= Giles Collier =

English divine (1622–1678)

Giles Collier (1622–1678), was an English divine.

Collier was the son of Giles Collier of Pershore, Worcestershire, in which county he was born in 1622. In Lent term 1637 he became either a battler or a servitor at New Inn Hall, Oxford, taking the degrees of B.A. and M.A. in 1641 and 1648 respectively. When he left the university he became a presbyterian, subscribing in 1648 to the covenant, and was afterwards presented to the livings of Blockley and Evesham in Warwickshire.
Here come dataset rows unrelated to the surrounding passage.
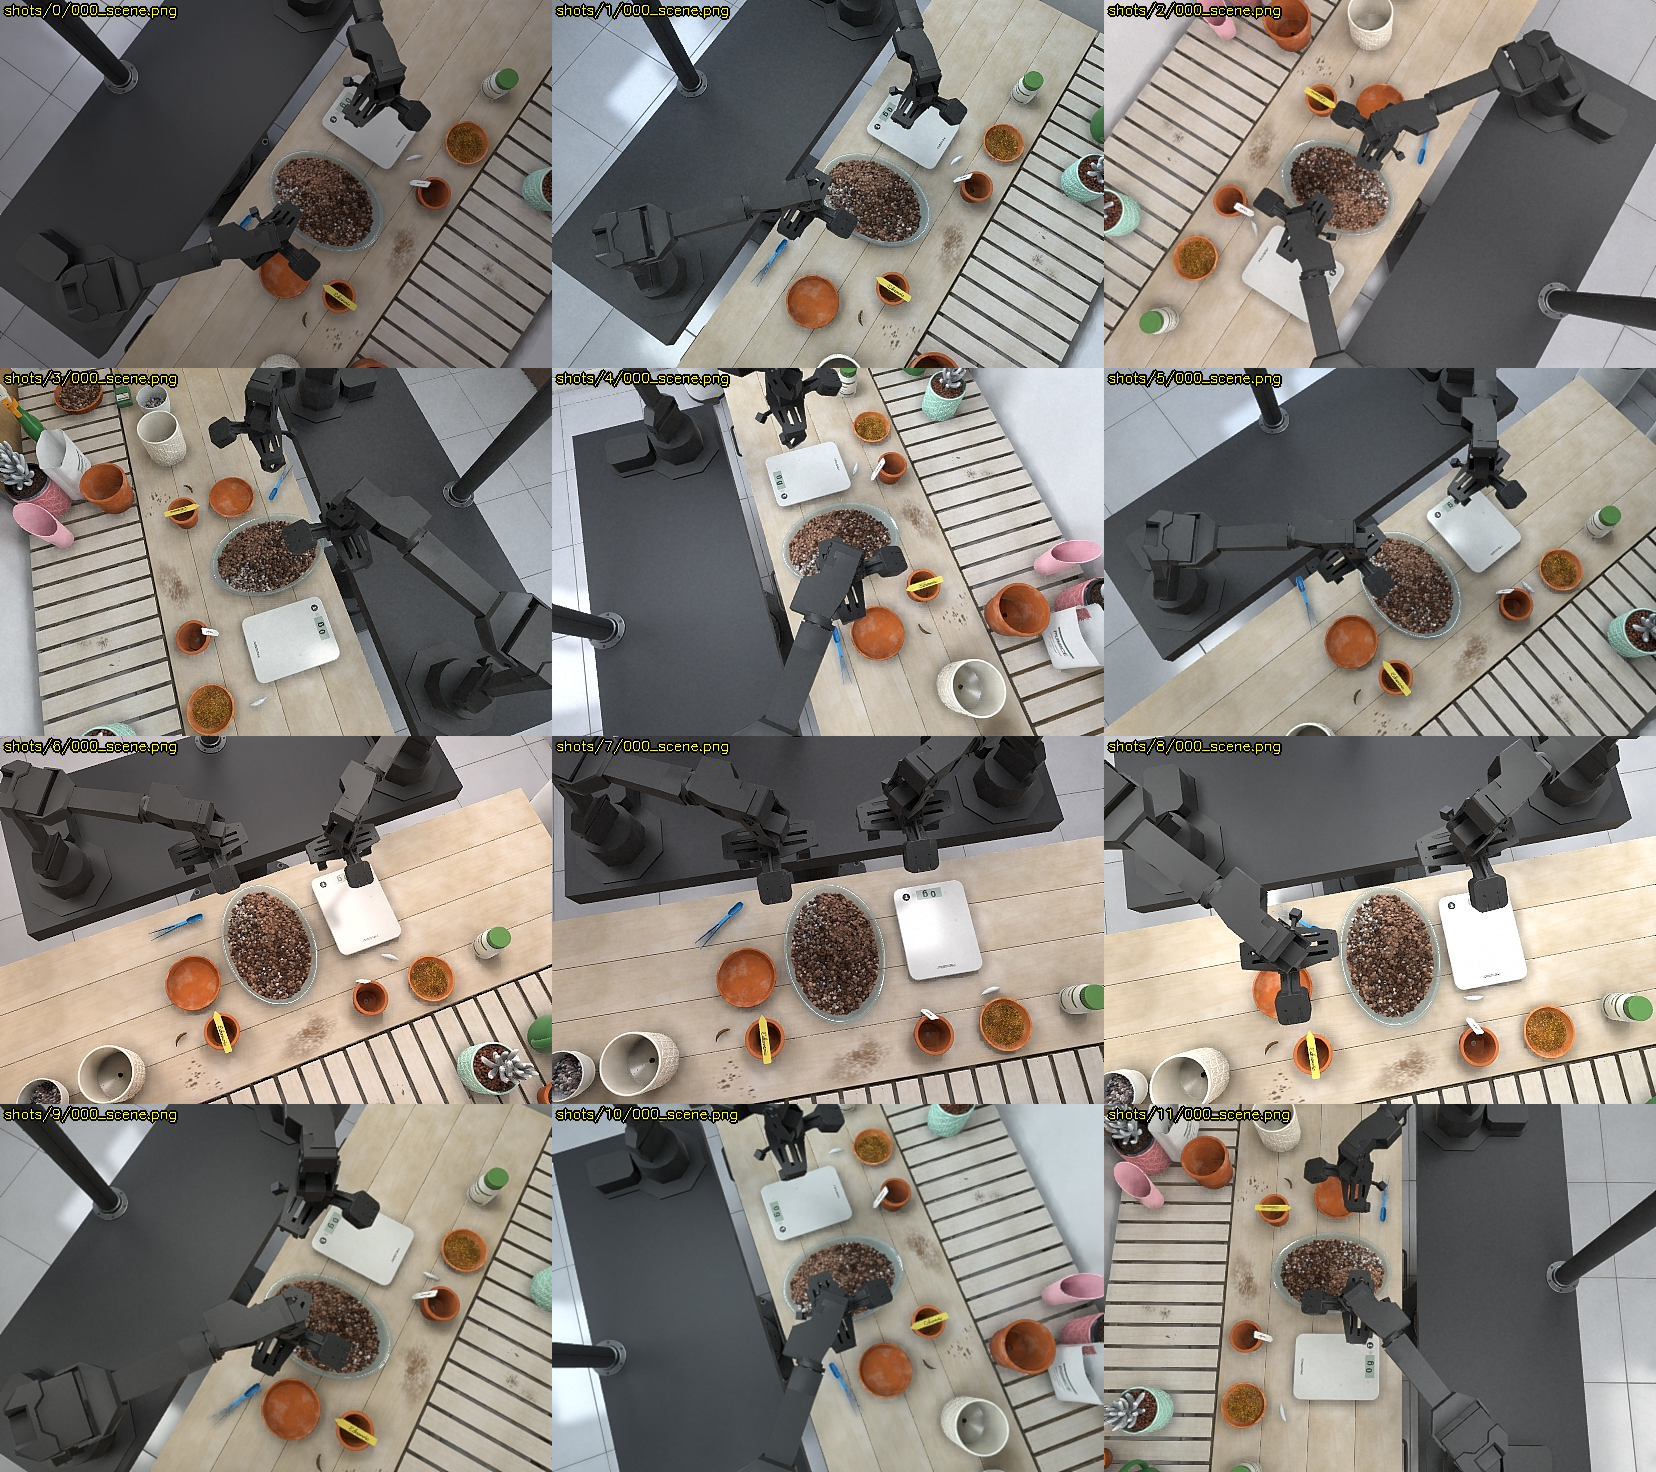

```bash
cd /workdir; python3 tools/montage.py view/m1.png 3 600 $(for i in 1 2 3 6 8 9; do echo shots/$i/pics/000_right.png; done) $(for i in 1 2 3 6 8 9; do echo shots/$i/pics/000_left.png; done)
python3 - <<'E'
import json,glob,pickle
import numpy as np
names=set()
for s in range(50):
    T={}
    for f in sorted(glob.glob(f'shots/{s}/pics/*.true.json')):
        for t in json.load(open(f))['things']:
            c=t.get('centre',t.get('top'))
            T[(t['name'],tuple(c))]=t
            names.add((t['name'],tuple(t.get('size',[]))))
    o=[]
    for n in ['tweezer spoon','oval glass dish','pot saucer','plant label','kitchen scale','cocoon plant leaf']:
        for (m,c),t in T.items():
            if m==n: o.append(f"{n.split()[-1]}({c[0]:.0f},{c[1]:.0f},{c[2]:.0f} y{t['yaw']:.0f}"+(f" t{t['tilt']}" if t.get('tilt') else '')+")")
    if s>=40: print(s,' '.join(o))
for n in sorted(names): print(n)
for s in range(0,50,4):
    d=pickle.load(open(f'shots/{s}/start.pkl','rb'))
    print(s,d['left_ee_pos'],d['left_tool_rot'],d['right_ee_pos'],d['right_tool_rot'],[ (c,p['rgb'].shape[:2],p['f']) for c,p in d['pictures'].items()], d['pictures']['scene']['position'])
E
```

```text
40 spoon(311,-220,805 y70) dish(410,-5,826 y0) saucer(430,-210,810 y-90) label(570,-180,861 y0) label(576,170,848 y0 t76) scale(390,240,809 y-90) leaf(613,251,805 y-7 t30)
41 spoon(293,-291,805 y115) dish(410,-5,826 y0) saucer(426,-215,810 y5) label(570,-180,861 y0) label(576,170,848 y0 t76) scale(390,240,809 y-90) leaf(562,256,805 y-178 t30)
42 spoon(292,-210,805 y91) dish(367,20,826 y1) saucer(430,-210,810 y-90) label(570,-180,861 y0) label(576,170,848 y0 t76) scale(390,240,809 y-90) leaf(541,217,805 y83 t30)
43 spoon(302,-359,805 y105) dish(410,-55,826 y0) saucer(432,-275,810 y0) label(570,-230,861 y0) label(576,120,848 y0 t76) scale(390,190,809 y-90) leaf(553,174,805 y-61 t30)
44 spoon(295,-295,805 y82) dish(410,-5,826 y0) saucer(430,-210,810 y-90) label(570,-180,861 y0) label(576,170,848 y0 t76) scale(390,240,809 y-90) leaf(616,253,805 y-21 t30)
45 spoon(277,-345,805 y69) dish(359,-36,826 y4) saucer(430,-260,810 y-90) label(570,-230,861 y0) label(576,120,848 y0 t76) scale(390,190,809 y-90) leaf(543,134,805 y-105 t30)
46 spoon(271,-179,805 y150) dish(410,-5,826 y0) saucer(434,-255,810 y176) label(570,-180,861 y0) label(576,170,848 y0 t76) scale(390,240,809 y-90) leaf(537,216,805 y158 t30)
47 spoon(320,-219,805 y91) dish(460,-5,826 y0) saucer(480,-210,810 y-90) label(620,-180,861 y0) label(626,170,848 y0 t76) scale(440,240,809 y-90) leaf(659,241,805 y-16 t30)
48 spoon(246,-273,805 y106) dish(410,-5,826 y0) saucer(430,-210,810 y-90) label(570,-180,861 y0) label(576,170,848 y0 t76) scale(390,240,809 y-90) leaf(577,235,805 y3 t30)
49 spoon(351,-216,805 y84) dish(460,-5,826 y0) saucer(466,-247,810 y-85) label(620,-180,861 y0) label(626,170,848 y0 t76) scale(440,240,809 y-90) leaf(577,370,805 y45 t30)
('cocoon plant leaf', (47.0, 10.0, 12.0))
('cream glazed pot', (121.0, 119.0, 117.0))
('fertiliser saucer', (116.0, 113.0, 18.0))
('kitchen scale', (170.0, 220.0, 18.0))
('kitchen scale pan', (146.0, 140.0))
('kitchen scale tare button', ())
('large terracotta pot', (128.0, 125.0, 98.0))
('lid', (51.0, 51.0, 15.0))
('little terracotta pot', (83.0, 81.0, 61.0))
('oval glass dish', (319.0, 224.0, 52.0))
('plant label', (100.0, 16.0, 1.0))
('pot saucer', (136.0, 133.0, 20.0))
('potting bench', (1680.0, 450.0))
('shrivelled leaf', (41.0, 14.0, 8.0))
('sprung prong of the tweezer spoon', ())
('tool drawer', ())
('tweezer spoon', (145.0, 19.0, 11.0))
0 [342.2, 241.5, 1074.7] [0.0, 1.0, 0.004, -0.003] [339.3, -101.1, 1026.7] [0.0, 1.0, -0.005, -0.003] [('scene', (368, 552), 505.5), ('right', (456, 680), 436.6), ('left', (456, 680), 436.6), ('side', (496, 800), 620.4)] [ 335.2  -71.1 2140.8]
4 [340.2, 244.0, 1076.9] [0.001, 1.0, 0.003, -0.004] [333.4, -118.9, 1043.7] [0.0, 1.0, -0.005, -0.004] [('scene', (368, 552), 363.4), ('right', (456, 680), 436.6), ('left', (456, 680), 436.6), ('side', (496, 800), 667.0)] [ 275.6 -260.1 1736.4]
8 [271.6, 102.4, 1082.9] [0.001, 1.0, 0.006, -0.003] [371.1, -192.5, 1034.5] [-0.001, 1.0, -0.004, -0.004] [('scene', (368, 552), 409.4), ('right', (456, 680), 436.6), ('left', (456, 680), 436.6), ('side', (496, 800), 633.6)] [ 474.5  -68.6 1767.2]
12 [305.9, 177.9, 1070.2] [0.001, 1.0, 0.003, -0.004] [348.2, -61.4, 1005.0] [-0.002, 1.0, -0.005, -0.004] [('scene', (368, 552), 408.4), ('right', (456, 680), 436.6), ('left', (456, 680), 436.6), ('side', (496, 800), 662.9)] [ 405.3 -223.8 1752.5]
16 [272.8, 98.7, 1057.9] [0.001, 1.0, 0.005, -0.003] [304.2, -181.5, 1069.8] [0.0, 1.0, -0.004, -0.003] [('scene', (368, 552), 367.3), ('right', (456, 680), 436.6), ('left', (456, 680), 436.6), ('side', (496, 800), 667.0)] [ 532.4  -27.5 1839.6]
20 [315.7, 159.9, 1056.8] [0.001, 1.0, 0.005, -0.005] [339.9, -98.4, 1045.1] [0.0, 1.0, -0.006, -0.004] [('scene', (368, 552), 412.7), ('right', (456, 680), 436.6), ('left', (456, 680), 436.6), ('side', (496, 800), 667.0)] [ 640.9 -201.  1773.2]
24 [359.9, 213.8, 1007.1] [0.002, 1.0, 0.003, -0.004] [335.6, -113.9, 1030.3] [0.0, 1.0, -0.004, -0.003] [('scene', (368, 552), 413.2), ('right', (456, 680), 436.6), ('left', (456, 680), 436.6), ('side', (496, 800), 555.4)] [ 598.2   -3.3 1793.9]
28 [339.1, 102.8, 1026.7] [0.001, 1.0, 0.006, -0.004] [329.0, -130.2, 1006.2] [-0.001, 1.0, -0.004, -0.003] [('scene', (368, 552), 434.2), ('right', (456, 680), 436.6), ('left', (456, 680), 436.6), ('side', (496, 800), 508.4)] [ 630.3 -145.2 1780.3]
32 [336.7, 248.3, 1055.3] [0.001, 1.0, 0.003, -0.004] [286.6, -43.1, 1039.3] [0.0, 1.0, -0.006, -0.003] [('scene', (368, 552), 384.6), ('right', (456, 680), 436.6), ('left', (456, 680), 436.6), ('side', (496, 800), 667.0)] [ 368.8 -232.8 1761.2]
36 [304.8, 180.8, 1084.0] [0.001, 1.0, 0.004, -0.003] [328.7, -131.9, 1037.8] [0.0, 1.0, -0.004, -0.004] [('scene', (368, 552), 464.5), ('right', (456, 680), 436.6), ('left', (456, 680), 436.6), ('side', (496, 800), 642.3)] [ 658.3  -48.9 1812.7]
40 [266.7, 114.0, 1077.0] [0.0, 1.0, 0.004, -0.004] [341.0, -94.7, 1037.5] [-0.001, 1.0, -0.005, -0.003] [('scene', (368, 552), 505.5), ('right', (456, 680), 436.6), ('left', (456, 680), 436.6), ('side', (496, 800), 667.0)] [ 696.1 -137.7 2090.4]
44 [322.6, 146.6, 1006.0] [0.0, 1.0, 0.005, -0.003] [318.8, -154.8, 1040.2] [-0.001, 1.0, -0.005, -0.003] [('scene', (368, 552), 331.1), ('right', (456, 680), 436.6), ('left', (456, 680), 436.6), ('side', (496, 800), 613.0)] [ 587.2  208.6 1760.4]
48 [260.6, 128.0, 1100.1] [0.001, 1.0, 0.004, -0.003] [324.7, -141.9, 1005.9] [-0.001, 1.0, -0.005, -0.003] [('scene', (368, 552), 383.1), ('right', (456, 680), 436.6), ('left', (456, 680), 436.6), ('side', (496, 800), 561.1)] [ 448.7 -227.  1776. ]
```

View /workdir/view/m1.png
In 1654 he was made assistant to the commissioners acting within that county for the ejection of 'scandalous, ignorant, and insufficient ministers and schoolmasters,' but on the Restoration he retained his livings by complying with the Act of Uniformity, to the disappointment of the neighbouring loyalists, who disliked his meddlesome and somewhat vindictive nature. He died at Blockley in July 1678, and was buried there.

His works are:
- Vindiciæ Thesium de Sabato, or a Vindication of certain passages in a sermon on the Morality of the Sabbath, from the exceptions to which they were subjected by Edw. Fisher, esq., in his book called "A Christian Caveat," &c.
- Appendix wherein is briefly examined the bold assertion of Edw. Fisher, esq., viz. there is an equal antiquity for the observance of the 25 Dec. as for the Lord's Day, 1653.
- Answer to Fifteen Questions lately published by Edward Fisher, esq., and the suggestions therein delivered against suspended ignorant and scandalous persons from the Lord's Supper, &c.